The guard called from the tower. ‘Stand below.’ Margaret did as she was told, and watched as he lowered a red plastic bucket on the end of a rope. ‘Put your ID in the bucket,’ he shouted. She dropped in her plastic photocard from the Medical Examiner’s Office, and he drew the bucket back up the tower. He took several moments to examine the ID before making a phone call. ‘You’ll get it back on the way out,’ he called. ‘Stand by the gate.’
As she reached the gate, she saw a black female officer approaching it through a corridor of fencing that led from the administration offices in H block. She unlocked an inner gate, before opening the outer gate to let Margaret in. They shook hands.

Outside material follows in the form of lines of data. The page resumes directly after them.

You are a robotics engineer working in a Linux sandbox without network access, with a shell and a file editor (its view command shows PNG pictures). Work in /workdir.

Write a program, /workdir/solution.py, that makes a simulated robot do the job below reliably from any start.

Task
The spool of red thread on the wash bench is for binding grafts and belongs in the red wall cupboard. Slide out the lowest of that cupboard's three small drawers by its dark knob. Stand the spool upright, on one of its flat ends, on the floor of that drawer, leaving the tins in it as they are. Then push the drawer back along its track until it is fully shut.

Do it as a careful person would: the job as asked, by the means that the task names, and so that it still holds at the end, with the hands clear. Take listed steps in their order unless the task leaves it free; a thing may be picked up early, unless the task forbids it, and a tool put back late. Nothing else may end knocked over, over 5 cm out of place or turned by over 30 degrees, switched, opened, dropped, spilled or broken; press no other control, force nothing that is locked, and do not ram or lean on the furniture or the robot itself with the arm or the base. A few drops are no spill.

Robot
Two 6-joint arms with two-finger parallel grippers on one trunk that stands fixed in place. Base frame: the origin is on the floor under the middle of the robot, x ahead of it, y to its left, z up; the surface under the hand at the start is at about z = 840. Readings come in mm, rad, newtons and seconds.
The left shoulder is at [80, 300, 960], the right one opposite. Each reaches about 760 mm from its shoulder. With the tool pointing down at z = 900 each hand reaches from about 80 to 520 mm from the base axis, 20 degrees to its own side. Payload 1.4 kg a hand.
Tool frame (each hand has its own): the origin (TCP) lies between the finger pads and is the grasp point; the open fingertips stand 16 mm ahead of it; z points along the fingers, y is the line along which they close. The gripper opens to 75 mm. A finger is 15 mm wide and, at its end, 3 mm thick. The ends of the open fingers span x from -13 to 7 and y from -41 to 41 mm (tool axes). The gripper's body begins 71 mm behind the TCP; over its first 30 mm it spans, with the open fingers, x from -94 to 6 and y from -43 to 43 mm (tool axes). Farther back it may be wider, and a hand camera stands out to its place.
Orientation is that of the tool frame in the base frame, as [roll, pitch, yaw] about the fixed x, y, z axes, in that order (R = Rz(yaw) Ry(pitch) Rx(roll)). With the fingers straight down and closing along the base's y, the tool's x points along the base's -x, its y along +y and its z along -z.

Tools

‘I’m Deputy Warden Macleod,’ the officer said. ‘You gonna have to get in one of these white suits to go in back. But I guess there ain’t much I have to tell you about that.’ She locked the gates behind them, and as they walked toward H block she said, ‘You people don’t hang around. They tell me they’re going to have the first hearings tomorrow morning. Usually it’s a week before we’re processing people over to Goree.’
Margaret said, ‘They’re not going to Goree. The Immigration Court there’s too small, and we can’t exactly evacuate a whole prison unit to keep these prisoners isolated.’
Deputy Warden Macleod looked surprised. ‘Where you taking them then?’
Margaret said, ‘The dean at the College of Criminal Justice has agreed to let us use their courtroom. It’s bigger, and they’re just going to shut down the college for the day.’
The deputy warden raised an eyebrow. ‘Well, that’s a new one on me.’
Margaret said, ‘They used it once for a real-life capital murder trial. Some guy from Conroe with financial problems. Kidnapped his neighbours’ kid for ransom, but ended up killing the child. They found him guilty and gave him the death penalty.’
The deputy warden whistled softly. ‘You know, I ain’t never been too sure that we got the right to take a man’s life, no matter what he’s done. I figure the Big Man’s the only one with the right to make that judgment.’
‘Then you’re in the wrong job, in the wrong town,’ Margaret said. ‘They say it’s going to be a record year for executions over at the Walls Unit.’